Como forma de apoio, a CBF repassou a algumas equipes um auxílio financeiro com o objetivo de colaborar para que esses clubes possam cumprir seus compromissos com os jogadores e jogadoras durante o período de paralisação. Receberam essa verba as equipes que disputam as Séries C e D do Brasileirão masculino e as participantes das Séries A1 e A2 do Campeonato Brasileiro feminino. Porém, logo após o repasse do dinheiro, o GloboEsporte.com publicou uma série de denúncias de clubes das Séries A1 e A2 do Campeonato Brasileiro feminino, apontando que pelo menos um time de cada região do Brasil não havia repassado o dinheiro para as jogadoras.
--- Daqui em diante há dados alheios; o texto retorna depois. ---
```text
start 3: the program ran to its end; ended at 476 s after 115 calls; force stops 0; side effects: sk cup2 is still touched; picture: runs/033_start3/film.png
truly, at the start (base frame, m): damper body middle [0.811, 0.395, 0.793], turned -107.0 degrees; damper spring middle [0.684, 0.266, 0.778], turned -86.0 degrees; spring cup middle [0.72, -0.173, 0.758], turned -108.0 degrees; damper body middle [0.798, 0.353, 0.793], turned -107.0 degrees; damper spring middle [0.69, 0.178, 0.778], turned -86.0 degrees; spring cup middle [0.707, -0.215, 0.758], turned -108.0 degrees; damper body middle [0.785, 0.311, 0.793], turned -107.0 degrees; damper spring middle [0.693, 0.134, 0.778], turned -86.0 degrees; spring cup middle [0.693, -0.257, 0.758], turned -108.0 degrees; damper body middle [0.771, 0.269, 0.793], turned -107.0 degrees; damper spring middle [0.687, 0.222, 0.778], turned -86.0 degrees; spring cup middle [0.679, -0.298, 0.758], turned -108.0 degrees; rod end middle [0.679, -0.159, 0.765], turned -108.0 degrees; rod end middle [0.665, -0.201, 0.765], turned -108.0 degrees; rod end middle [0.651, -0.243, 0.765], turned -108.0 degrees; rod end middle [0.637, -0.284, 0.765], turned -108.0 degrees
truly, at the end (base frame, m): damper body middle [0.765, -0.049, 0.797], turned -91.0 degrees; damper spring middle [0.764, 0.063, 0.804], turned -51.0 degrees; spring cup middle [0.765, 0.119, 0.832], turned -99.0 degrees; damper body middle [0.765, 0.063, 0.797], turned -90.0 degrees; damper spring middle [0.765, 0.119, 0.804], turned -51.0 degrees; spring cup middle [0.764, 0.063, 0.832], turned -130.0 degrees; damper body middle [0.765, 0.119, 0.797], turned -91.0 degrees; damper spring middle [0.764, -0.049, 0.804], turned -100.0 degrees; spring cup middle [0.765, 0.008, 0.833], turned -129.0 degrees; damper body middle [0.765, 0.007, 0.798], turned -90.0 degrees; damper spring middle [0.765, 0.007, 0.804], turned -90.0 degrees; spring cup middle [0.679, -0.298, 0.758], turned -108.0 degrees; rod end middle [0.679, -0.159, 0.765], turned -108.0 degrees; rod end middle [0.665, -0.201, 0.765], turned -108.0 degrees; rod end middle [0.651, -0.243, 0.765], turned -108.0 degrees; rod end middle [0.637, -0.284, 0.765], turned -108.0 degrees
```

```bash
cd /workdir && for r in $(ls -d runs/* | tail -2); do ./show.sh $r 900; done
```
A Ferroviária é um dos times que mantêm o salário integral do time feminino até o presente momento e não fez cortes no elenco. “Eu sempre digo que sou muito privilegiada por trabalhar na Ferroviária, que é um clube que respeita muito o departamento feminino, respeita muito as mulheres de uma maneira geral e respeita muito o projeto, que é um projeto a longo prazo. A Ferroviária já tem esse projeto desde 2001 e nunca foi obrigada a ter. Felizmente nós não tivemos corte nenhum. Os salários das meninas foram mantidos, da comissão técnica também”, explicou Tatiele.

“E quando a gente fala assim que não teve o repasse, é um desrespeito com a categoria, com a modalidade. E que bom que hoje em dia a gente consegue mostrar isso nas mídias, que essas injustiças venham à tona. Porque não pode um clube receber um dinheiro por causa do futebol feminino e ir lá e dizer que não estava específico. Se apropriar disso e não pagar as meninas é um desrespeito muito grande”, desabafa.

Sobre a redução do salário das jogadoras feito por alguns clubes, ela completa: “A gente entende, claro, toda essa dificuldade que os clubes estão vivendo, mas eu vejo também que o que as meninas ganham não chega a 1% do que os meninos ganham. Então será que 25% a menos delas seria relevante naquele clube?”.

Futuro

Para a próxima temporada, Tatiele continua no comando da Ferroviária e quer repetir o feito: ser campeã brasileira de novo. Ela vai continuar lutando para manter a ‘Locomotiva’ na linha.

Do time campeão, a Ferroviária só perdeu uma jogadora, que foi para a Coreia. Tatiele admite que as alterações vão acontecer e que é normal a cada ano um clube mudar cerca de 20% do grupo. Ela pretende fortalecer mais o setor ofensivo e o defensivo com algumas jogadoras e afirma que a Ferroviária lhe dá todas as condições de manter a comissão técnica e contratar gente nova. Ela cita um dos últimos reforços, a Robertinha, coordenadora metodológica do clube. Robertinha foi contratada para fazer a ligação do futebol profissional com a base.

Tatiele Silveira beija a taça do Brasileirão conquistada pela Ferroviária. (Foto: Divulgação/Ferroviária)

“Foi uma ano fantástico para nós, para mim pessoalmente. A Ferroviária me dá toda estrutura, todo suporte, valorizou muito nosso trabalho. ‘Nosso trabalho’ eu digo da comissão técnica, das jogadoras”.

O reconhecimento ao trabalho duro que a equipe inteira vem desempenhando não veio somente através da vitória no Brasileiro. No final de 2019, o time ganhou o Prêmio da CONAFUT (Conferência Nacional do Futebol) na categoria de Melhor Departamento de Futebol Feminino do ano. O objetivo da premiação é evidenciar as melhores práticas de gestão e incentivar os bons exemplos de profissionalismo dentro do futebol.